写真にこだわる

写真の楽しみ方それぞれ。デジタルからフィルムまで、さまざまな話題を提供します。市川泰憲

ニコン1 V1を使ってみて

 ニコン初のレンズ交換式ミラーレス一眼の「ニコン1」が去る10月20日に発売されましたので、早速、旅に引っ張り出しました。ご存知のようにニコン1には、ビューファインダー付きのV1となしのL1とありますが、この時期入手したのは、ホワイトボディのV1です。まずカメラを手にした印象を簡単に述べてみましょう。白ボディですが、後ろ半分は黒色のモナカ構造なのです。薄く見せるための配慮なのか、コストの問題でしょうか、せっかくレンズとレンズキャップ、ストラップの色をボディ色に合わせたのに!と思ってしまいました。まずは梱包箱を開き、電池をフル充電してセットするのですが、バッテリーはEN-EV15で、D7000と同じものを使います。基本ボディが小さいだけに意外な感じがしますが、像面位相差検出方式のAFなどを採用したので、それだけの容量を必要とするのでしょう。実際、見た目より、ボディを手にしたときの質量感はしっかりとあります。
 電源ONでまず撮影モードを選びます。静止画/スマートフォトセレクター/動画/モーションスナップショットの各モードの中から選びます。各モードの紹介は取扱説明書の掲載順によりましたが、モードダイヤルは左写真のようになっていてかなり静止画と動画の積極的な切り替え使用を前提にデザインされていて、かなり動画を意識したカメラであろうと思うわけです。実際“静止画撮影モード”で動画を撮影するために専用“動画撮影ボタン”が独立して設けられていたり、“スマートフォトセレクターモード”では動いている被写体を1回のシャッター押し込みでベストショット候補の静止画が合計5コマ記録でき、“動画撮影モード”ではHDの動画に加えスローモーション撮影ができ、“モーションスナップショットモード”では1回シャッターを切ると静止画に加え約1秒間の動画撮影を行うというもです。このあたりをどう評価するかは、写真というか映像にどのように関わっていくかというユーザーの理解度というか技量によるわけですが、ここでは僕自身の能力から静止画だけでニコン1 V1を見てみることにしました。

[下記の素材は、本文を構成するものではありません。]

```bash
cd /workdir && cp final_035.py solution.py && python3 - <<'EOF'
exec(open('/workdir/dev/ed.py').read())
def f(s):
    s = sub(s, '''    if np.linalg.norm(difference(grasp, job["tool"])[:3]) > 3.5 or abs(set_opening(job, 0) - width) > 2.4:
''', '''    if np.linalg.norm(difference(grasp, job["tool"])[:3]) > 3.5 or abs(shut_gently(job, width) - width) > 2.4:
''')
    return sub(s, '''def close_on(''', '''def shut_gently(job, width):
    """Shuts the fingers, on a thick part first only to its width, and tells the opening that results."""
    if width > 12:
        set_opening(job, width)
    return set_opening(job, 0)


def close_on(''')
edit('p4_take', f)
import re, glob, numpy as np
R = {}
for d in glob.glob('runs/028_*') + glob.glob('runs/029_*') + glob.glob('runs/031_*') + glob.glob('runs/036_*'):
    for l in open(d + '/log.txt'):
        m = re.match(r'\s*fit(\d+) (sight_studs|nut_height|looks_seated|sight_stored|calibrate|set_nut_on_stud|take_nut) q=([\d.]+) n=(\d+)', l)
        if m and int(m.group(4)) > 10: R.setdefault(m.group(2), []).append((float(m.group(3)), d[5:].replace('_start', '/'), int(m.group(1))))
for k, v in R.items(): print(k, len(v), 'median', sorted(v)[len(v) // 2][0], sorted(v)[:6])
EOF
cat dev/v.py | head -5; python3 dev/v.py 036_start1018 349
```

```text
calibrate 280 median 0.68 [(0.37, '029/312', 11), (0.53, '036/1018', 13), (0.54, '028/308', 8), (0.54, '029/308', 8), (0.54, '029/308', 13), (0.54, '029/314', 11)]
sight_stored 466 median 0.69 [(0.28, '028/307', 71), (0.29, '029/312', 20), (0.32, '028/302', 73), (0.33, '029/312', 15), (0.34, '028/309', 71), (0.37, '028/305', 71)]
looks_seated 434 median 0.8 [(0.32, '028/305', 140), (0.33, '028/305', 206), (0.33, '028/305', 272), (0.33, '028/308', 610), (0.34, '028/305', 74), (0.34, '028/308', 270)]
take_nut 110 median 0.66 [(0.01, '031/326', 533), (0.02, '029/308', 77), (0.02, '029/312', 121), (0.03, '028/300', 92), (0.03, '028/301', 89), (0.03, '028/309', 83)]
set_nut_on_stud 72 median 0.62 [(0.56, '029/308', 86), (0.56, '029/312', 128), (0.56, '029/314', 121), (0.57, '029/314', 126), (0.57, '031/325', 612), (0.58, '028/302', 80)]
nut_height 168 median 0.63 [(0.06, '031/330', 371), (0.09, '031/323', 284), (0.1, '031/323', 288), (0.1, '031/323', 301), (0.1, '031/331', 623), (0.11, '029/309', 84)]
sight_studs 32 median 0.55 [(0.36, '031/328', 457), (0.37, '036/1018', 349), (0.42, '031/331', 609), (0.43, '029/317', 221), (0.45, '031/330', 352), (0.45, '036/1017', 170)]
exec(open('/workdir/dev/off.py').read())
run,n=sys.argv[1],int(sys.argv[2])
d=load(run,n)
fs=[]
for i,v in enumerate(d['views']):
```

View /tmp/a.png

 まず交換レンズは、3本のズームレンズと10mmF2.8のパンケーキレンズがラインナップされていますが、ここでは10mmF2.8のパンケーキ付きとしました。この10mmという焦点距離は35mm判に換算すると27mmの広角レンズの画角に相当します。さて、実際の使用は基本的にオートで行ないました。また、AFは像面位相差検出方式とコントラスト検出方式の併用型ですが、実際の撮影場面ではどうなんだろうということで、混然としたとした被写体での撮影を試みて見ました。結果はご覧の通りですが、かなりピントの合ったところはシャープです。実際撮影されたコマのexifデータを見てみますと、F2.8・1/40秒、ISO-AUTO 400です。10mmという焦点距離でF2.8ならばほとんどパンフォーカス状態ですが、最至近20cmに近い、かなり近接した撮影ですので、遠方はかなりのボケ具合すら感じさせます。全体の画面からも植木鉢を超えた部分からボケを感じますが、画面右上最遠方の人物3人の部分を拡大トリミングして掲載しました。いかがですか、まずは好感もてる描写でした。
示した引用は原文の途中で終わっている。